На примерах, которые я привел, мы видели, как относится сентиментальный поэтический дух к материалу природы; но, возможно, было бы также интересно выяснить, как обращается наивный поэт с сентиментальным материалом. Эта задача представляется совершенно новой и чрезвычайно трудной: ведь в древнем наивном мире не было такого материала, а в новом мире не нашлось бы для него поэта. Но все же гений поставил себе и такую задачу и разрешил ее удивительно счастливо. Натура, с пламенной чувствительностью обнимающая идеал и бегущая жизни, чтобы завоевать себе ту бесконечность, где все бесплотно, натура, непрестанно ищущая вне себя самой того, что она непрестанно разрушает в себе, для которой реальны лишь ее грезы, опыт же — лишь вечные оковы, натура, видящая оковы даже в собственном существовании и, как должно, разбивающая их, чтобы проникнуть в царство подлинной реальности, — такая опасная крайность сентиментальной натуры стала материалом для поэта, в котором природа действует вернее и чище, чем в ком‑либо другом, который, может быть, меньше, чем кто‑либо из современных поэтов, отдаляется от чувственной правды вещей.
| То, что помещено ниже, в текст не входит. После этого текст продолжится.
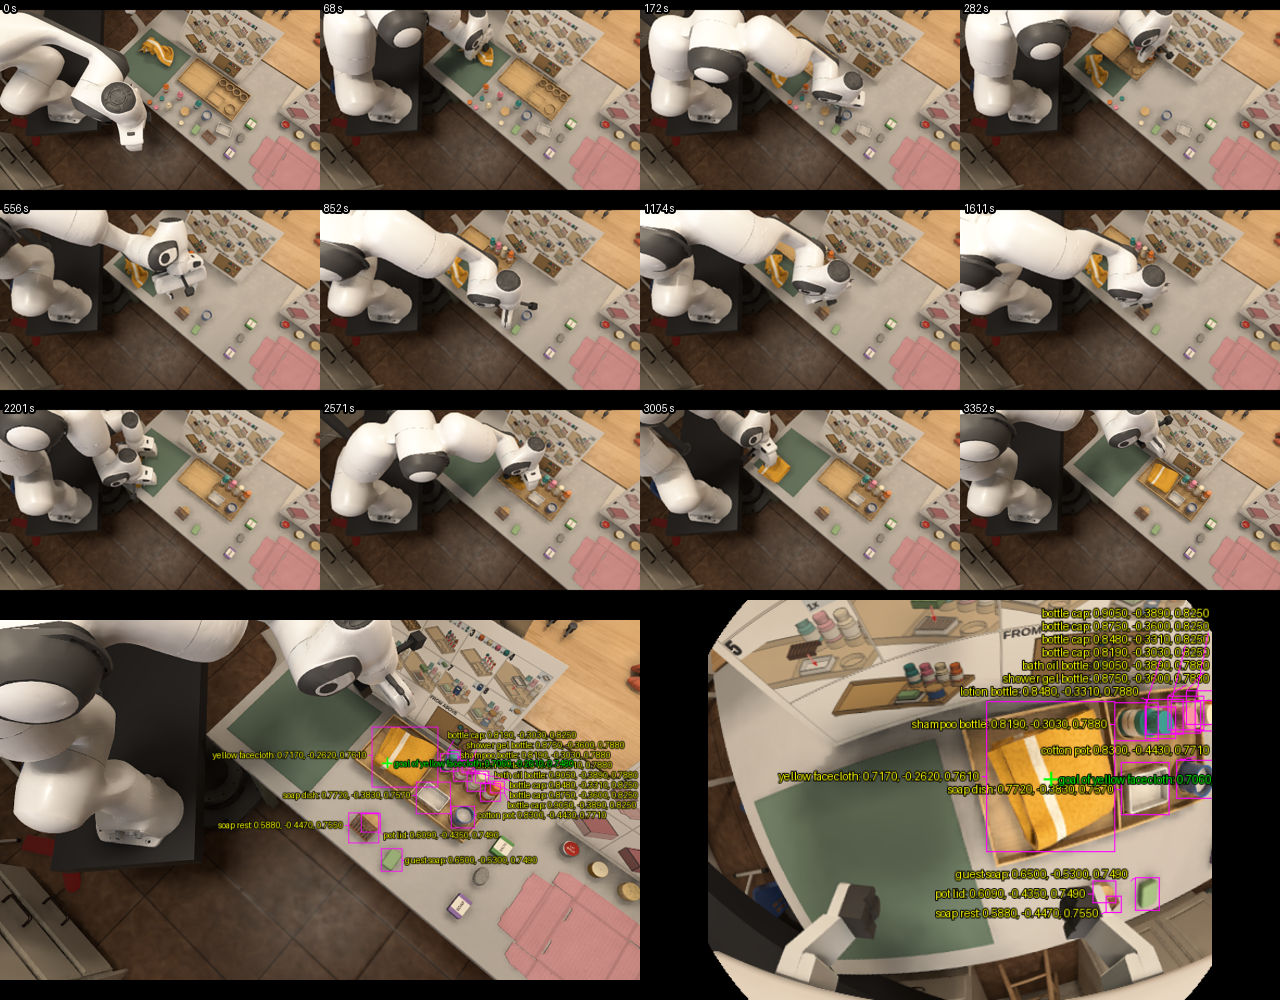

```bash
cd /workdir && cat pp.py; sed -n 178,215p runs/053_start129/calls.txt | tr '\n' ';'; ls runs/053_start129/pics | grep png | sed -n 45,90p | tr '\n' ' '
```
Интересно наблюдать, с каким верным чутьем в «Вертере» собрано все, что питает сентиментальный характер: мечтательная и несчастная любовь, чувствительность к природе, религиозное чувство, дух философского созерцания и наконец, чтобы ничто не было забыто, мрачный, лишенный образов, меланхолический Оссианов мир. Если добавить, как мало приветлива, даже враждебна к нему действительность, как все во внешнем мире объединяется, чтобы оттеснить страдальца в его идеальный мир, то будет ясно, что нет никакой возможности для такого характера спастись из этого круга. Та же противоположность, хотя и в других характерах, возникает вновь в «Тассо» того же поэта; даже в его последнем романе, как в первом — но как отлично от него! — поэтический дух противостоит трезвенной пошлости, идеальное — действительному, субъективность представлений — объективности; даже в «Фаусте» мы встречаемся с той же противоположностью, — правда, очень огрубленной и материализованной с обеих сторон, как того требовало содержание; стоило бы труда исследовать психологическое развитие этого характера, обособившегося в четыре столь различных вида.